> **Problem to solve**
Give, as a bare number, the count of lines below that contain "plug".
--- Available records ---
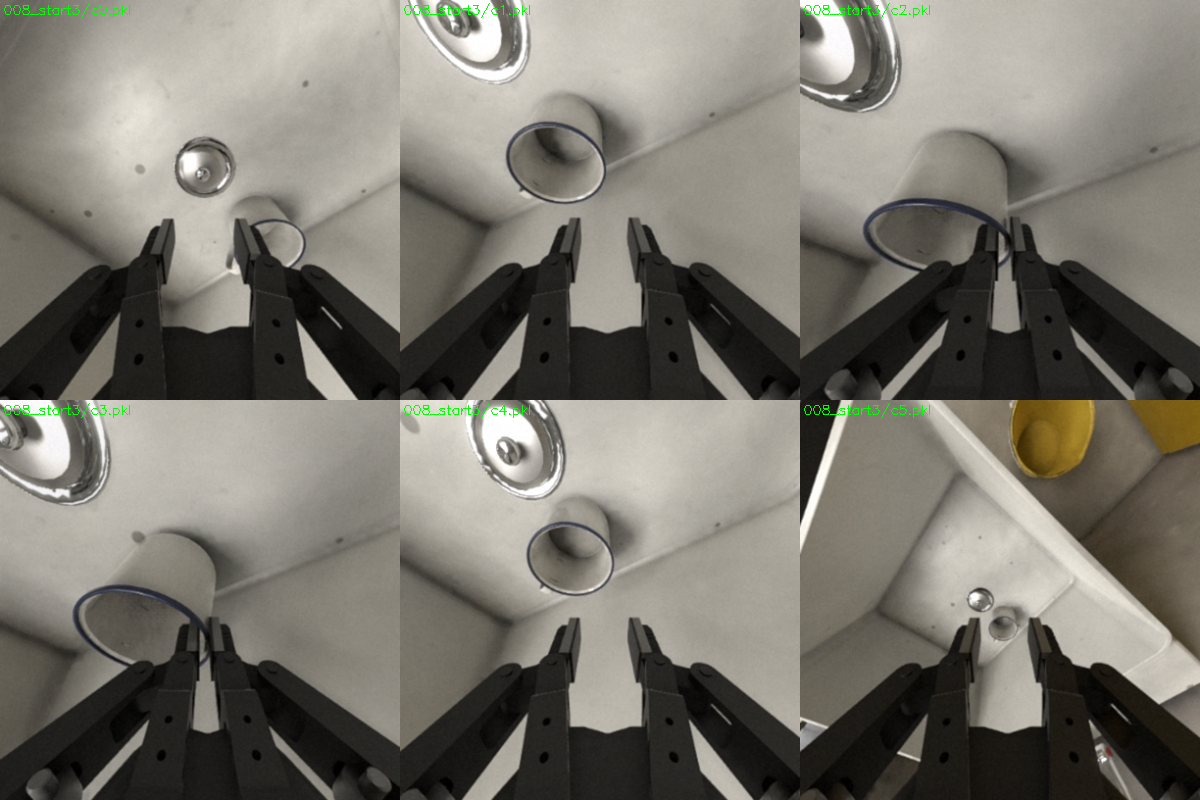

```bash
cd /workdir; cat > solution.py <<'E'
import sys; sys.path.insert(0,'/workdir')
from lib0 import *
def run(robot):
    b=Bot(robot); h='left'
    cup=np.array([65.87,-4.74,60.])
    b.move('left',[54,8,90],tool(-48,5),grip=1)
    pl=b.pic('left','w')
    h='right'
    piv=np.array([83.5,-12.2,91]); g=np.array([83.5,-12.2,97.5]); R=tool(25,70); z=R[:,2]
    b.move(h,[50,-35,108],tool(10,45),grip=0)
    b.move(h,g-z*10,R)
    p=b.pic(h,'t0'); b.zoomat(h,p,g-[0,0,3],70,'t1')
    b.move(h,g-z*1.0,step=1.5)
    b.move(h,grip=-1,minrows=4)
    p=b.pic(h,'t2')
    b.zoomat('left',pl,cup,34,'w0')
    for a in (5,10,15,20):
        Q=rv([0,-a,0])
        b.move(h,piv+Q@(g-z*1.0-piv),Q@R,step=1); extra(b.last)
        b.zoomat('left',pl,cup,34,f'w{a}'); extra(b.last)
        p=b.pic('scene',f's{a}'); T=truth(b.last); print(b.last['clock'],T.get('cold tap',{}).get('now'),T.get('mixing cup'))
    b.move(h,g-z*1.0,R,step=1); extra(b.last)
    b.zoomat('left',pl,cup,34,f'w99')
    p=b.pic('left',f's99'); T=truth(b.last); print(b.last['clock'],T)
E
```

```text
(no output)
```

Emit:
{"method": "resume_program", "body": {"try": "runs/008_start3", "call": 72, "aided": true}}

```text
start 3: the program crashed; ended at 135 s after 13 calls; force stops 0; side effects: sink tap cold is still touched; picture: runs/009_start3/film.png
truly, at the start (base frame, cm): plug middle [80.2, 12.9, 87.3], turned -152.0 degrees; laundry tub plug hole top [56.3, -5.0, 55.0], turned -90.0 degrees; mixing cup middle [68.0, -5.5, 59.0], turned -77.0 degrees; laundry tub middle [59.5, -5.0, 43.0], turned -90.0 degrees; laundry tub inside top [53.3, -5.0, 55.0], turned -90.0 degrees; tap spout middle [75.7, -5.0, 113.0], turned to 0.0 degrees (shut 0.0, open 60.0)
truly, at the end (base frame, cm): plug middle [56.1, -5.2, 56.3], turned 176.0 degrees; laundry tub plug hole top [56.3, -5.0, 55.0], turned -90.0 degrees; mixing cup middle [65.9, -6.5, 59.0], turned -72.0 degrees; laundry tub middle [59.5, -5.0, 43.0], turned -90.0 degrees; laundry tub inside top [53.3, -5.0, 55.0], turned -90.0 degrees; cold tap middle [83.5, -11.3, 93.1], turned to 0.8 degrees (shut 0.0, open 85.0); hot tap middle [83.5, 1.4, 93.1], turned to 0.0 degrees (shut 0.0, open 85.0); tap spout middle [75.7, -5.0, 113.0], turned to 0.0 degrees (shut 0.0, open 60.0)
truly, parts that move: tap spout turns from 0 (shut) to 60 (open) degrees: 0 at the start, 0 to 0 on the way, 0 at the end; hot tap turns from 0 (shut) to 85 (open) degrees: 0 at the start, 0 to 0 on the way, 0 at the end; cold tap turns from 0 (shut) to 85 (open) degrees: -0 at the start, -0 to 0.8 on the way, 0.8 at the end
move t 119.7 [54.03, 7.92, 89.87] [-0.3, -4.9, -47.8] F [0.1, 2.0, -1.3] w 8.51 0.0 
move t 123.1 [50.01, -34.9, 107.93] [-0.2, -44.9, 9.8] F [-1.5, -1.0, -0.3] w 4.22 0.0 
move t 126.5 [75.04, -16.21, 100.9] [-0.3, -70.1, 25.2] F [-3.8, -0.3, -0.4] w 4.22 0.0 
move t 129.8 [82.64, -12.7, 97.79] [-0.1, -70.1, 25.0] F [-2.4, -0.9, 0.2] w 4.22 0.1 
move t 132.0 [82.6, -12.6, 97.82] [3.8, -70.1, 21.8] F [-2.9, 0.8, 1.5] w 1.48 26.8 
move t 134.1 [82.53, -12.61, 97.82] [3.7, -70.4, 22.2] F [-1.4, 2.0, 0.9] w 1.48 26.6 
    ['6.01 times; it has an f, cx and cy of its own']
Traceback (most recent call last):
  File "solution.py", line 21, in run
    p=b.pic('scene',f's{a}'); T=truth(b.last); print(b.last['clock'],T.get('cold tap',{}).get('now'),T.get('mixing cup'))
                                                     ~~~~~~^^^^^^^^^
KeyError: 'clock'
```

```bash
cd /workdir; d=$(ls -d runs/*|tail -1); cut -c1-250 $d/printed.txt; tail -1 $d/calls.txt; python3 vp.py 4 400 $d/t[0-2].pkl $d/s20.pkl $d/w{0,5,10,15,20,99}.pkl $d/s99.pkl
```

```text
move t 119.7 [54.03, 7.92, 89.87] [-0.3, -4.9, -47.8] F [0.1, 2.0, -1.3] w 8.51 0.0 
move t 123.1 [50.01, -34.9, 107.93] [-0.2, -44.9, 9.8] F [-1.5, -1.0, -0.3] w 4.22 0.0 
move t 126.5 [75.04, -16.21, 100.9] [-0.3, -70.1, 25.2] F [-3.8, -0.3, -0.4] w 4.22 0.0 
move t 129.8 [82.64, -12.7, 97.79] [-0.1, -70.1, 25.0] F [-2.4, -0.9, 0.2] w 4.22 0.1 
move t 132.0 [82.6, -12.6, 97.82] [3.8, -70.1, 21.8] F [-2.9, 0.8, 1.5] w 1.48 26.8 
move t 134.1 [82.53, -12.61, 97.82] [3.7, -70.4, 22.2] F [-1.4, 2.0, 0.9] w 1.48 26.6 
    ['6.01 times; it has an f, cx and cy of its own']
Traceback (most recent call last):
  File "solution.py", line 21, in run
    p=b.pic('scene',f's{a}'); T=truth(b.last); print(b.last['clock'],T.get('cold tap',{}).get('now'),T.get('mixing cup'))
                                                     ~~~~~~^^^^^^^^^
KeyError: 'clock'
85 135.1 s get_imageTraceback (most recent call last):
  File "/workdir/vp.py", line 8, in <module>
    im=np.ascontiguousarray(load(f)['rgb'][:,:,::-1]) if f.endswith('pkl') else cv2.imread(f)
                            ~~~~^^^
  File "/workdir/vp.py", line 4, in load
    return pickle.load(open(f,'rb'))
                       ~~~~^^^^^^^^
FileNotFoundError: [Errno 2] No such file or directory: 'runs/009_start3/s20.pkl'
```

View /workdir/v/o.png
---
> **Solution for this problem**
2